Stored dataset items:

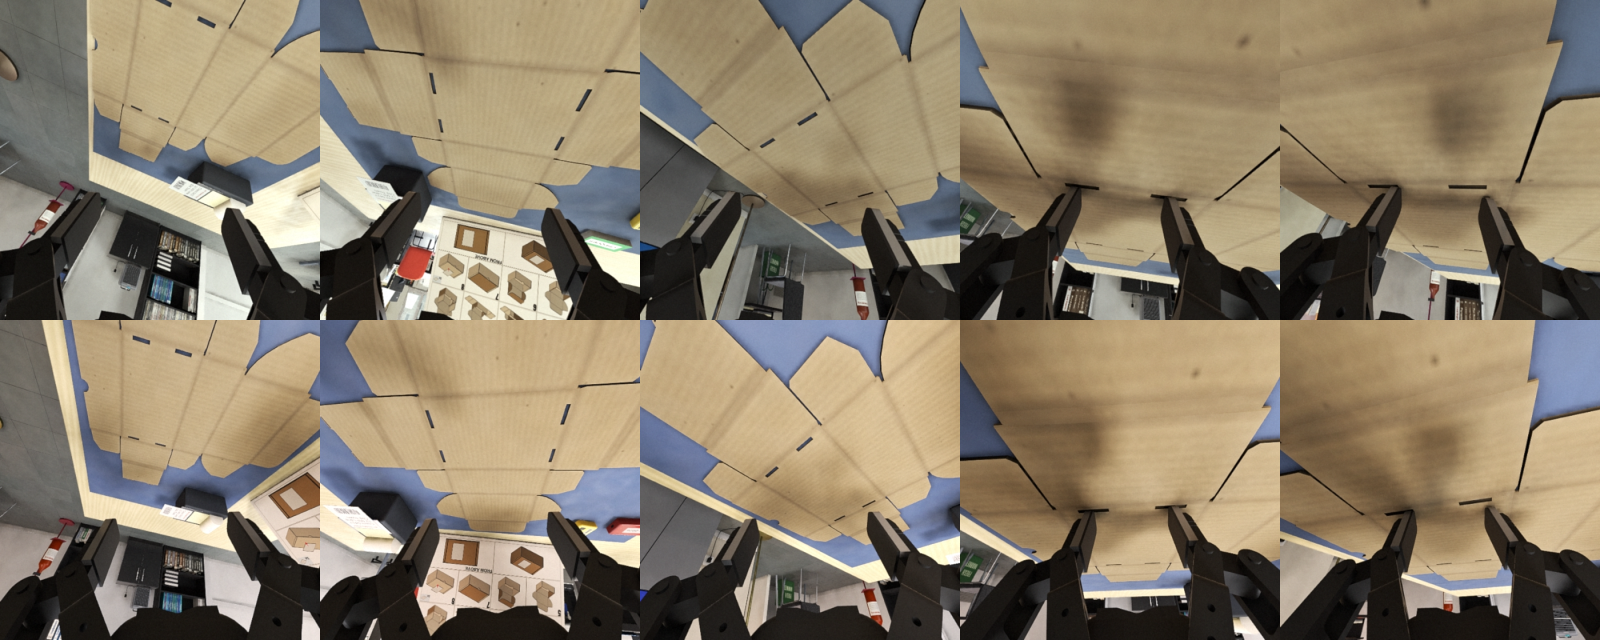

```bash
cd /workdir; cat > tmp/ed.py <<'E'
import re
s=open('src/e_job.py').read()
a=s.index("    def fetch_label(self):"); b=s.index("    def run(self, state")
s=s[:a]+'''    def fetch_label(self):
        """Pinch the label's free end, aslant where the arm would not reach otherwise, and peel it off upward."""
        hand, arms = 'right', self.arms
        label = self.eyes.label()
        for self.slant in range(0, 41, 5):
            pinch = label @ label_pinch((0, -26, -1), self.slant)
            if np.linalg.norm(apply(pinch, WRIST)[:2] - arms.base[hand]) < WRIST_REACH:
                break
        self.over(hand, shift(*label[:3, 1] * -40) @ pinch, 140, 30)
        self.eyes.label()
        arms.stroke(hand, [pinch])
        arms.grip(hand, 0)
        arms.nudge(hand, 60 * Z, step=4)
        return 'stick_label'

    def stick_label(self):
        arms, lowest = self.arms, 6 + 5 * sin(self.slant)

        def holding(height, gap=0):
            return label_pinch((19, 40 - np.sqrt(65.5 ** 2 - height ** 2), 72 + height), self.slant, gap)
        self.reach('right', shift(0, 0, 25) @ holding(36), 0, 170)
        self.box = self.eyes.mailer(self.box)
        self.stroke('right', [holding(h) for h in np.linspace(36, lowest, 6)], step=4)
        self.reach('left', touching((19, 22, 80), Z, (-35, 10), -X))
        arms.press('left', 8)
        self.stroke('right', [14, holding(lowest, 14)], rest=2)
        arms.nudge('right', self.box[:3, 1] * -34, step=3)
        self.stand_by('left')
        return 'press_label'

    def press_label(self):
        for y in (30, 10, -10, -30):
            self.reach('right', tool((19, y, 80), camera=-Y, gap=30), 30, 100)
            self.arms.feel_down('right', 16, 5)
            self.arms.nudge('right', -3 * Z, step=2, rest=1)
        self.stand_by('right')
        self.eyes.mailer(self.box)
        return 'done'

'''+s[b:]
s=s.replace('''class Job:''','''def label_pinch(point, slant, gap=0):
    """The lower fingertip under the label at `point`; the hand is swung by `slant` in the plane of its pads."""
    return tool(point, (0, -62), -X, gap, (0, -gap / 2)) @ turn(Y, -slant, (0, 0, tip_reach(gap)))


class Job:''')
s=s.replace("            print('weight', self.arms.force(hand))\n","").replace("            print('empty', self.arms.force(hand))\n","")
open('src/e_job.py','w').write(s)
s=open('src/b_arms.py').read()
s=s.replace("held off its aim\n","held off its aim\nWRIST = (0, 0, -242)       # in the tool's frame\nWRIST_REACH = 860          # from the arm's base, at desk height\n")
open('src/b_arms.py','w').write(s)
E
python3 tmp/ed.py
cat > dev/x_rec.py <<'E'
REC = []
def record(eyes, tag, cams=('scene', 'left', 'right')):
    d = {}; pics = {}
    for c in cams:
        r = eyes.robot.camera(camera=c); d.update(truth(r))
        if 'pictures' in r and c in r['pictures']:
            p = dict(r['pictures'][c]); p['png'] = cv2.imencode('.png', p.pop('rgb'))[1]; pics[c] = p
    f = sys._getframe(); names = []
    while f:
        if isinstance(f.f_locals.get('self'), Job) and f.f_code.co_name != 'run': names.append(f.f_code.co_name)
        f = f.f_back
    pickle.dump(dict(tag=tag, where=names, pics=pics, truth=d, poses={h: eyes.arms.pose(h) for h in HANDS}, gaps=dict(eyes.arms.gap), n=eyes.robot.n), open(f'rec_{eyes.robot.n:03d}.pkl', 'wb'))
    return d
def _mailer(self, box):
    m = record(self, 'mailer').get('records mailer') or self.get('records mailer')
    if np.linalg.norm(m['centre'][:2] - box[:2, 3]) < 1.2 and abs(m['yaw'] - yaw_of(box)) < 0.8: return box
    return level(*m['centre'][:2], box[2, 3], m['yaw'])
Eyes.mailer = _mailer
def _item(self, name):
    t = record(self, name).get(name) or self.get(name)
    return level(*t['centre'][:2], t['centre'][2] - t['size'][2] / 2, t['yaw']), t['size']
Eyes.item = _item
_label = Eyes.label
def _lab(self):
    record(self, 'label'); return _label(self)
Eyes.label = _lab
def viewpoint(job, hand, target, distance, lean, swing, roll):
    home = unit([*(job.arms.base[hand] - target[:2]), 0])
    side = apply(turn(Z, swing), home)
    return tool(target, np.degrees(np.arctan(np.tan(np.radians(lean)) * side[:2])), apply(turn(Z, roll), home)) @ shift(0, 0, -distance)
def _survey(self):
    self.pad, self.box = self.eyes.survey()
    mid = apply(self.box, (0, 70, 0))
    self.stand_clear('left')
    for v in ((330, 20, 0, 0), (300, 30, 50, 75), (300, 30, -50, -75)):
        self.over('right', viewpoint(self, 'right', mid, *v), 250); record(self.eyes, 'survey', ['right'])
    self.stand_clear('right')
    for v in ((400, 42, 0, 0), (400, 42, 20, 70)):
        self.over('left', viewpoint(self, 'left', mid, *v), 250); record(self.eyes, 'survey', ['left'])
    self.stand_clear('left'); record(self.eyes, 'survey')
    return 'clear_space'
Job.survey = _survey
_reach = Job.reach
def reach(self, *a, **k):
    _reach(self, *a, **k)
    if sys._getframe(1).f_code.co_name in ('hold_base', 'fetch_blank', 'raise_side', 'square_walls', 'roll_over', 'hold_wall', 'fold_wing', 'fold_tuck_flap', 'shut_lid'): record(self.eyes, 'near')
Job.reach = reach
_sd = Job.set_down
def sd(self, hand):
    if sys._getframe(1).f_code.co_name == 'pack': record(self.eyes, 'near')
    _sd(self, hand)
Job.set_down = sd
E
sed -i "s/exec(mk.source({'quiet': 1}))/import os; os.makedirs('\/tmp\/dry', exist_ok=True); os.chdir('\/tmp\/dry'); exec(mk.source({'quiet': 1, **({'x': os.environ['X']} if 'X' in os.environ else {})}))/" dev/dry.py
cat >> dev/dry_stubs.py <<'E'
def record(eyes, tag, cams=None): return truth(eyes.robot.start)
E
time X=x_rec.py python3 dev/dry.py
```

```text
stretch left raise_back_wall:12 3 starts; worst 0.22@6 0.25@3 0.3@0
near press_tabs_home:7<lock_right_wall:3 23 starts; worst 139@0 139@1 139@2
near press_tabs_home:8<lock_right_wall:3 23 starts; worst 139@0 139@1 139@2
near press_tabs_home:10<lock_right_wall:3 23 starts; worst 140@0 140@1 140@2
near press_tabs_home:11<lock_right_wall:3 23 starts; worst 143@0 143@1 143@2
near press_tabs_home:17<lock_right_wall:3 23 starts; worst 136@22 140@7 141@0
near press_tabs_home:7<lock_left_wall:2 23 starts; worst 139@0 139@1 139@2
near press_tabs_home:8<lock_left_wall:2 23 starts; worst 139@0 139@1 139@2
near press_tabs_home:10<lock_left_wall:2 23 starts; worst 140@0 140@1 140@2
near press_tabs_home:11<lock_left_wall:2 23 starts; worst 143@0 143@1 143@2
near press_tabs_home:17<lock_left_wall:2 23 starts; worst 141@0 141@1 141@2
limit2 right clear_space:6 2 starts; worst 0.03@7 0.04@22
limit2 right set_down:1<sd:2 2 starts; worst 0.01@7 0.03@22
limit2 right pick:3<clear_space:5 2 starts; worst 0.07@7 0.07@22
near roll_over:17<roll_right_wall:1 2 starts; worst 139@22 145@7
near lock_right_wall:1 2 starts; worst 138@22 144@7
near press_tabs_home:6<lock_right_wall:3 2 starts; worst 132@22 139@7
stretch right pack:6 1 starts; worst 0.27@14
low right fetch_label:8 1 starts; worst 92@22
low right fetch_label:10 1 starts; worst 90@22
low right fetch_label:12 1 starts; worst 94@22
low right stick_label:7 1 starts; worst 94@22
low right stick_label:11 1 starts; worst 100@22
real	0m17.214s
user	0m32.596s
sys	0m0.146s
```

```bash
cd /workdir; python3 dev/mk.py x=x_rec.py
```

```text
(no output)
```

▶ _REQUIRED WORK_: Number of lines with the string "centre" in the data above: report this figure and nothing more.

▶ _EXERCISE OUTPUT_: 3